Des noms de bières pour les exoplanètes du système solaire Trappist-1 ?

Le système d'exoplanètes Trappist-1
Le système d'exoplanètes Trappist-1 - © NASA/JPL-Caltech

Donner à sept exoplanètes les noms des bières trappistes belges ? La blague commence à prendre et la demande pourrait bien être introduite cet été après un symposium d'astronomie qui doit se tenir à Liège. Il faut dire que le système solaire dans lequel tournent ces sept planètes s'appelle déjà Trappist-One.

Ces sept exoplanètes ont été découvertes par des chercheurs liégeois et vous avez deviné quel genre de bière aiment nos astronomes. C'est déjà pour ça que leur téléscope s'appelle Trappist. Trappist, en Anglais ce sont les initiales de « petit téléscope pour observer des planètes qui passent devant leur étoile » (TRAnsiting Planets and PlanetesImals Small Telescope). Avec cet appareil installé dans le désert chilien, les astronomes ont repéré un système solaire : une petite étoile rouge avec sept objets qui tournent autour. Des exoplanètes.

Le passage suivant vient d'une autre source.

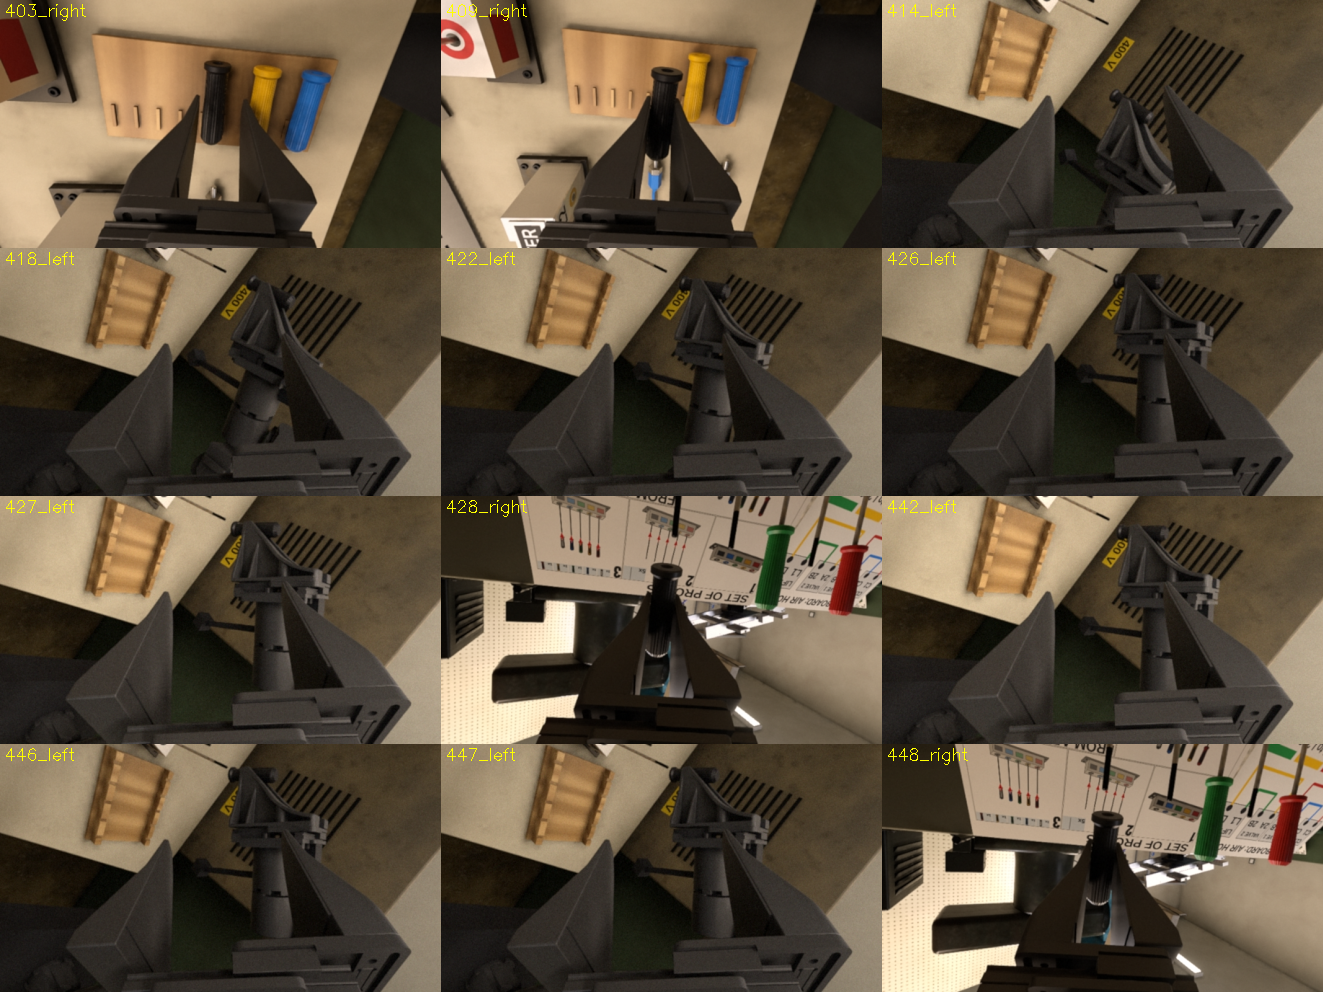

De manière très logique, ce système solaire a pris le nom du téléscope : Trappist-1.

Hello Houston ? Pour nommer ces planètes, les Belges ont la solution !

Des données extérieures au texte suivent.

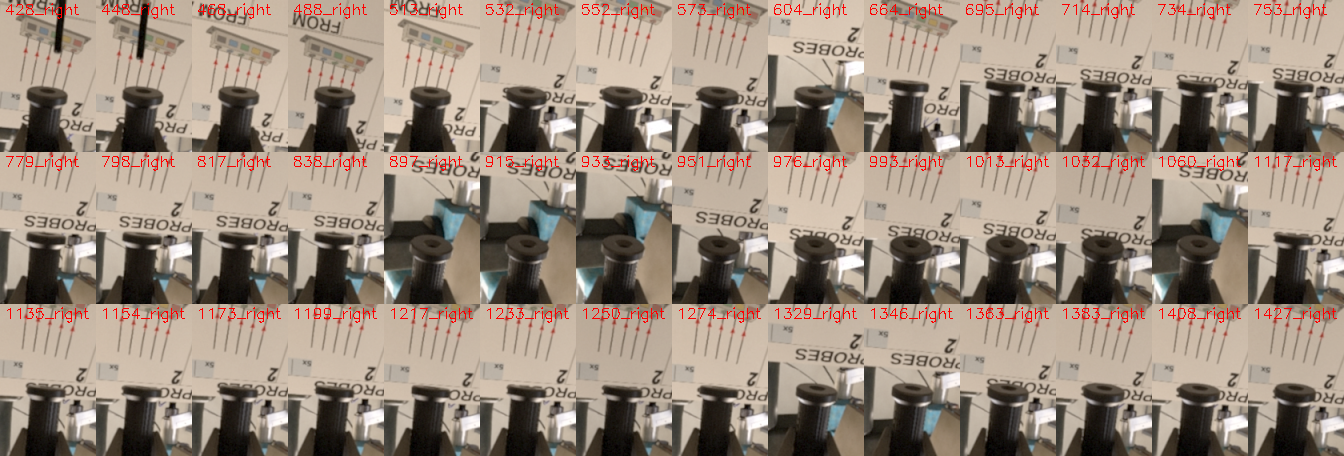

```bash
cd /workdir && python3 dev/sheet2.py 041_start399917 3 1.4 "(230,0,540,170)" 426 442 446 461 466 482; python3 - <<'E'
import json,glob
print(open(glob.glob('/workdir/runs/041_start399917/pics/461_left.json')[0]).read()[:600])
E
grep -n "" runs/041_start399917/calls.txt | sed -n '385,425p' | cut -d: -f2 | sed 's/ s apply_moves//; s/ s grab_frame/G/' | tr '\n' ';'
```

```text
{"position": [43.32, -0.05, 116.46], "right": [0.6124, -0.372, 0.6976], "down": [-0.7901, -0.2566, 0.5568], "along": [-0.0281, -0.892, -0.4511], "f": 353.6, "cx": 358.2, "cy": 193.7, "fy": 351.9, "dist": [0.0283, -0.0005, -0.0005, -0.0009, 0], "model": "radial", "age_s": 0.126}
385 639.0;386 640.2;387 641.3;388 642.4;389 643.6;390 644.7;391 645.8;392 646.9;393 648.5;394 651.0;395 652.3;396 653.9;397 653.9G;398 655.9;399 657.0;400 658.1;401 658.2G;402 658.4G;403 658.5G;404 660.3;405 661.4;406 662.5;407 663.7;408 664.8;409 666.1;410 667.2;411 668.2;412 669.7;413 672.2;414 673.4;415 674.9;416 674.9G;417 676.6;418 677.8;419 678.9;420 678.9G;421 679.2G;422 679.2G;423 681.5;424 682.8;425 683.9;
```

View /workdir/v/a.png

Les 7 exoplanètes, elles, n'ont pas encore de noms officiels. La nomenclature classique voudrait qu'elles soient appelées Trappist-1 b, Trappist-1 c, Trappist-1 d etc. Mais les astronomes liégeois ont de la suite dans les idées. Puisque le système s'appelle déjà Trappist-1, pourquoi ne pas baptiser ses 7 planètes du nom de sept bières trappistes ?

« Westvleteren, Westmalle, Orval, Chimay... La question, ça va être de faire accepter ces noms par l'union astronomique internationale » remarque l'astronome Michaël Gillon. « Je pense que ça va paraître un petit peu farfelu, mais c'est quand même nous qui l'avons découvert ce système, c'est un avantage. »

Justement, Liège organise dans trois semaines un colloque international d'astronomie consacré au système Trappist-1. Seront là tous les experts qui étudient ce système solaire situé à 40 années-lumière du nôtre. Ce sera l'occasion pour les astronomes liégeois de tester leur petite idée. Comme Trappist-1 compte sept planètes et qu'il n'y a que six bières trappistes en Belgique, ils pourraient proposer que la septième planète soit baptisée du nom d'une trappiste américaine. Une manière futée de convaincre leurs collègues astronomes. « Si l'idée plaît » conclut Michaël Gillon, « on pourrait introduire officellement la demande cet été ».

Un nouveau téléscope à Ténérife

Trappist-1 n'est évidemment pas le seul système solaire dans le ciel. Et les astronomes liégeois comptent bien en découvrir d'autres. Un nouveau téléscope va les y aider. Il est en cours d'installation à Ténérife, aux îles Canaries. Il s'appelle Spéculoos-nord et il vient compléter un système que les chercheurs liégeois ont commencé à installer en Amérique du sud et en Afrique du nord. 

« Ce téléscope que nous sommes en train de terminer à Ténérife s'intègre dans un projet que nous appelons Speculoos » expose Michaël Gillon. « On cherche à repérer des systèmes planétaires analogues à Trappist-1. On se focalise sur des étoiles très petites, beaucoup plus petites que notre Soleil, très froides, pour lesquelles si on détecte des planètes potentiellement habitables, on pourrait, avec les nouveaux téléscopes, étudier l'athmosphère et détecter d'éventuelles traces de vie. 

Ténérife est un excellent emplacement pour l'observation astronomique. Le ciel y est clair, avec peu de nuages, et le site est protégé de la pollution lumineuse, même s'il y a une grosse activité touristique sur la côte. Un téléscope comme celui-là coute un million d'Euros. L'Université de Liège a mis dix pour cent de la somme ».  

Ce téléscope est robotisé. Ca veut dire qu'il est commandé à distance, à partir d'un ordinateur ou d'une tablette. Les derniers essais sont en cours. L'inauguration est prévue pour la fin du mois de juin.